6. The object monitoring method according to claim 5, characterized in that, The performing motion behavior analysis on the target object based on the surveillance video data to obtain motion behavior analysis data includes: Perform splitting processing on the surveillance video data to obtain a plurality of surveillance video frame images; Input the plurality of surveillance video frame images into a preset pose estimation model for motion pose estimation to obtain motion pose estimation data; wherein, the motion pose estimation data represents the motion data at each body point of the target object; Perform motion behavior analysis based on the motion pose estimation data to obtain the motion behavior analysis data.

7. The object monitoring method according to claim 6, characterized in that, The motion posture estimation data includes: body point motion data and action data. The motion behavior analysis data includes: motion analysis data and behavior analysis data. The motion analysis data includes: motion parameter distribution data, motion trajectory data, motion position data, and kinematic parameter inter-group data. The behavior analysis data includes: action clustering analysis data, inter-group action distribution data, action distribution statistical data, and action spectrum. Performing motion behavior analysis based on the motion posture estimation data to obtain the motion behavior analysis data includes: Performing parameter distribution analysis on the target object based on the body point motion data to obtain the motion parameter distribution data; Performing motion trajectory analysis on the target object based on the body point motion data to obtain the motion trajectory data; Performing motion position analysis on the target object based on the body point motion data to obtain the motion position data; Performing kinematic parameter inter-group analysis on the target object based on the body point motion data and a preset grouping of the target object to obtain the kinematic parameter inter-group data; Performing clustering analysis on the action data to obtain the action clustering analysis data; Performing inter-group action distribution analysis on the target object based on the action data to obtain the inter-group action distribution data; Performing action distribution statistical analysis on the target object based on the action data to obtain the action distribution statistical data; Constructing an action spectrum according to the action data.

8. The object monitoring method according to claim 5, characterized in that, Performing physiological state change analysis on the target object based on the sensor data to obtain physiological state change analysis data includes: Extracting physiological data from the target object based on the sensor data to obtain physiological data; Performing physiological state change analysis on the target object based on the physiological data to obtain the physiological state change analysis data.

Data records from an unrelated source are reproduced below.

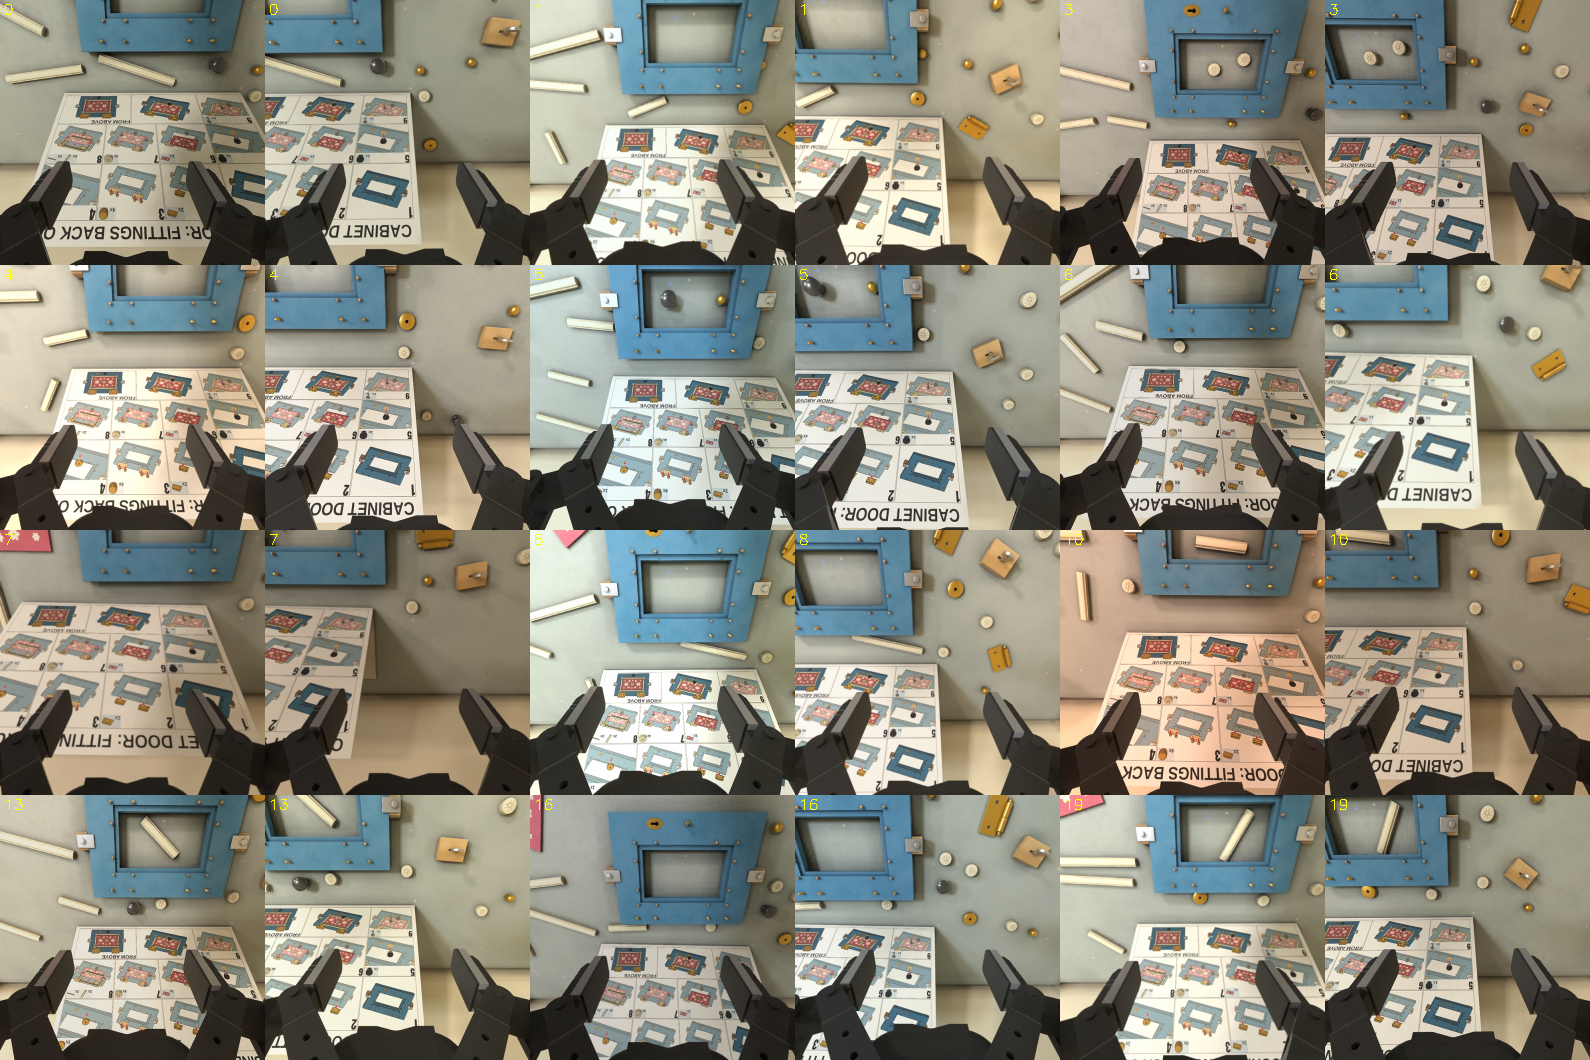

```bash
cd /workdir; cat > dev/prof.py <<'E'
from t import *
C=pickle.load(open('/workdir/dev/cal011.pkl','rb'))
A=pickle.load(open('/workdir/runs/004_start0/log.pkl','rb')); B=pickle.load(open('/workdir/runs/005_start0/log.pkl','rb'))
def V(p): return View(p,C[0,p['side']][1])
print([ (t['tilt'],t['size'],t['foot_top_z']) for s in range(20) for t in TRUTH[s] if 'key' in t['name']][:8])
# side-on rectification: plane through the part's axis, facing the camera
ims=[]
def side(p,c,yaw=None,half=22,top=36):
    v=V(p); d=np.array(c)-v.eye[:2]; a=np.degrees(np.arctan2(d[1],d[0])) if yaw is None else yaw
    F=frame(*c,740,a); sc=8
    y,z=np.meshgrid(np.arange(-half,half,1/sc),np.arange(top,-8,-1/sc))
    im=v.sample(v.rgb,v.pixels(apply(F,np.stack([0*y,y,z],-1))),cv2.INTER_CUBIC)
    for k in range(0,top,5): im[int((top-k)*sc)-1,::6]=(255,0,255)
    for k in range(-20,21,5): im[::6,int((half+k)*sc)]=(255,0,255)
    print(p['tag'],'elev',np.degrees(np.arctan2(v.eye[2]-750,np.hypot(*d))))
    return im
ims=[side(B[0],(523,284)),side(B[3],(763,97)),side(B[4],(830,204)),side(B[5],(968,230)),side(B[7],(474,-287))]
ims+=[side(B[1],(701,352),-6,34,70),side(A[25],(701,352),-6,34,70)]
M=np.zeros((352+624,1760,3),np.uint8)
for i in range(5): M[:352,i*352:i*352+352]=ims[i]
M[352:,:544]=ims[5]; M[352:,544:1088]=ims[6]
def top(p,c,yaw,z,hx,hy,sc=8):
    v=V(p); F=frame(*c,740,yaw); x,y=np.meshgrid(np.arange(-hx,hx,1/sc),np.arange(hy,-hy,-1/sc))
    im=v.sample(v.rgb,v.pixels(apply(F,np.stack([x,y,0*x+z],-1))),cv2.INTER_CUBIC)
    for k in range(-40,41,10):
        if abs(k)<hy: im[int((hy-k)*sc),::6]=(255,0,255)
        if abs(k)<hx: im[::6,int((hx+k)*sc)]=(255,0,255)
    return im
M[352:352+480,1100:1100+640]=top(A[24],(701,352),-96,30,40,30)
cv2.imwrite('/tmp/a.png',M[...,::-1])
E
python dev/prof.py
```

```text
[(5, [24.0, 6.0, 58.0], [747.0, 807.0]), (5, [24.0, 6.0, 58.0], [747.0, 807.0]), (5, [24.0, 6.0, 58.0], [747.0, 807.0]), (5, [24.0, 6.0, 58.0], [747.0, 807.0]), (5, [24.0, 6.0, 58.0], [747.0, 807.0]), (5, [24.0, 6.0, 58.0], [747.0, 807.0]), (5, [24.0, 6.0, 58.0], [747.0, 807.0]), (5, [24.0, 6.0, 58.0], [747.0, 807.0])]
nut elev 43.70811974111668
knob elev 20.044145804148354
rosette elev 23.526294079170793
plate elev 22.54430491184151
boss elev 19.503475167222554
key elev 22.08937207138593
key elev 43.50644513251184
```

9. The object monitoring method according to claim 5, characterized in that, Before obtaining the target multi-modal data of the target object, the method further includes: Obtaining preset target object information and target data collection information; wherein, the target object information is used to represent the basic information of the target object, and the target data collection information is used to represent the information of the data to be collected; Collecting data from the target object according to preset data collection rules, the target object information, and the target data collection information to obtain candidate multi-modal data; Filtering the candidate multi-modal data according to preset information transmission rules to obtain the target multi-modal data.

10. An electronic device, characterized in that, The electronic device includes a memory and a processor. The memory stores a computer program. When the processor executes the computer program, it implements the object monitoring method according to any one of claims 5 to 9.